The lastest quarterly data for industrial and manufacturing production in South Africa points to a much weaker performance for the economy in the third quarter of the year – with business sentiment across most sectors not showing signs of significant improvement.
Industrial production contracted by 1.2% in Q3.23 qqsa (quarter-on-quarter, seasonally adjusted), with the sector contributing 19.7% to GDP in real terms.
This sector consists of manufacturing, mining and electricity production.
According to Investec chief economist Annabel Bishop, the contraction will have a large impact on the country’s third-quarter GDP outcome, and is comparable to the GDP headline figure.
The construction sector, making up the secondary sector of GDP with electricity and manufacturing, saw building completions contract 20.8% qqsa, while manufacturing production contracted by 1.2% qqsa and electricity production rose by 0.3% qqsa.
“On a year on year basis, manufacturing production fell by a hefty 4.3%, as base effects from the KwaZulu Natal floods, which had been artificially boosting the growth rate from April through to August, came out of the system,” she said.
“All of these are in real – adjusted for inflation – terms.”
The primary sector of GDP consists of mining and agricultural production, with the former contracting in Q3.23 by 1.5% qqsa, with mining weighted at 35% in the industrial production index.

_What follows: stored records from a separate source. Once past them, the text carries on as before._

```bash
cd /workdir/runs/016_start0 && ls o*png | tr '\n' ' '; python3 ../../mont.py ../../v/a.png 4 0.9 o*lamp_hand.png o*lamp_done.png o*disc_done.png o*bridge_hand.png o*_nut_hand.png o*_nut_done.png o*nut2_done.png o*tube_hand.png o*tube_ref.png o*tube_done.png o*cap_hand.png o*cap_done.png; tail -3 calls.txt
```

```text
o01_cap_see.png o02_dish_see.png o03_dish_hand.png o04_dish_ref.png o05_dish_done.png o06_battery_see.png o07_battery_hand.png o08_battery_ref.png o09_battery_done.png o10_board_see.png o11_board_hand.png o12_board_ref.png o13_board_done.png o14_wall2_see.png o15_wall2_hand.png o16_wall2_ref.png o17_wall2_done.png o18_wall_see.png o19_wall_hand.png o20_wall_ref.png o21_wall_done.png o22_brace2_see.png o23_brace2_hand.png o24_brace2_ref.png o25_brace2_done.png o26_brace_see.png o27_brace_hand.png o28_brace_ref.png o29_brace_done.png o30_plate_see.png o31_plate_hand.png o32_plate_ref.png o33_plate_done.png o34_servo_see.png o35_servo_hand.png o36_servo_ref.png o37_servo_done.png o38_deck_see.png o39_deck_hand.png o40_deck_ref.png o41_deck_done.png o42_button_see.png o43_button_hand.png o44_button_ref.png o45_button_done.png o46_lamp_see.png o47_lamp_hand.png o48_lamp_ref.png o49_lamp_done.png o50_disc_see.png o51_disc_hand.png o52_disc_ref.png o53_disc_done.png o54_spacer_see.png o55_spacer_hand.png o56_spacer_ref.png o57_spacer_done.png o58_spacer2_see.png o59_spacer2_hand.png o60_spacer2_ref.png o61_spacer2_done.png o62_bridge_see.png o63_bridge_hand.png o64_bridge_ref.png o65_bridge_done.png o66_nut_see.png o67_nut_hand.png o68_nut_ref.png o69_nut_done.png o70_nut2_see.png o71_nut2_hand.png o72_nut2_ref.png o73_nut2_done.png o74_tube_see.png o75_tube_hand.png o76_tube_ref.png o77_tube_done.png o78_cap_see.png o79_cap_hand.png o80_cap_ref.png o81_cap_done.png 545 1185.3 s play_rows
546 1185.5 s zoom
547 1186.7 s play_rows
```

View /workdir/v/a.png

While aggregated data is not available yet for the agricultural sector, wheat production is reported to have seen a very good harvest, up on the previous season, Bishop said – although overall, the sector is very volatile and only contributes 3.2% to GDP.
In the tertiary sector, the third quarter saw wholesale trade sales contract by 0.6% qqsa, vehicle sales fell by 1.9% q/q, while retail trade sales rose by 0.8% qqsa.
“This will lessen, but by no means on its own eradicate, some of the effect of the contractions,” the economist noted.
Sentiment is not good
Also in the tertiary sector, the Bureau for Economic Research’s other services sector (hotels, restaurants, transport, real estate and business services) survey found less than half of the respondents expressed satisfaction with the prevailing business conditions in the third quarter.
Tourism accommodation lifted 1.4% qqsa, with the survey’s other sectors seeing poorer performances.
Confidence in the real estate sector continued to drop, the civil construction industry also showed significant dissatisfaction, and building confidence remains weak, the economist noted.
“Overall, the data available for Q3 indicates poor performance for GDP overall, which is in line with our forecasts, and overall growth for 2023 of 0.5% y/y,” Bishop said.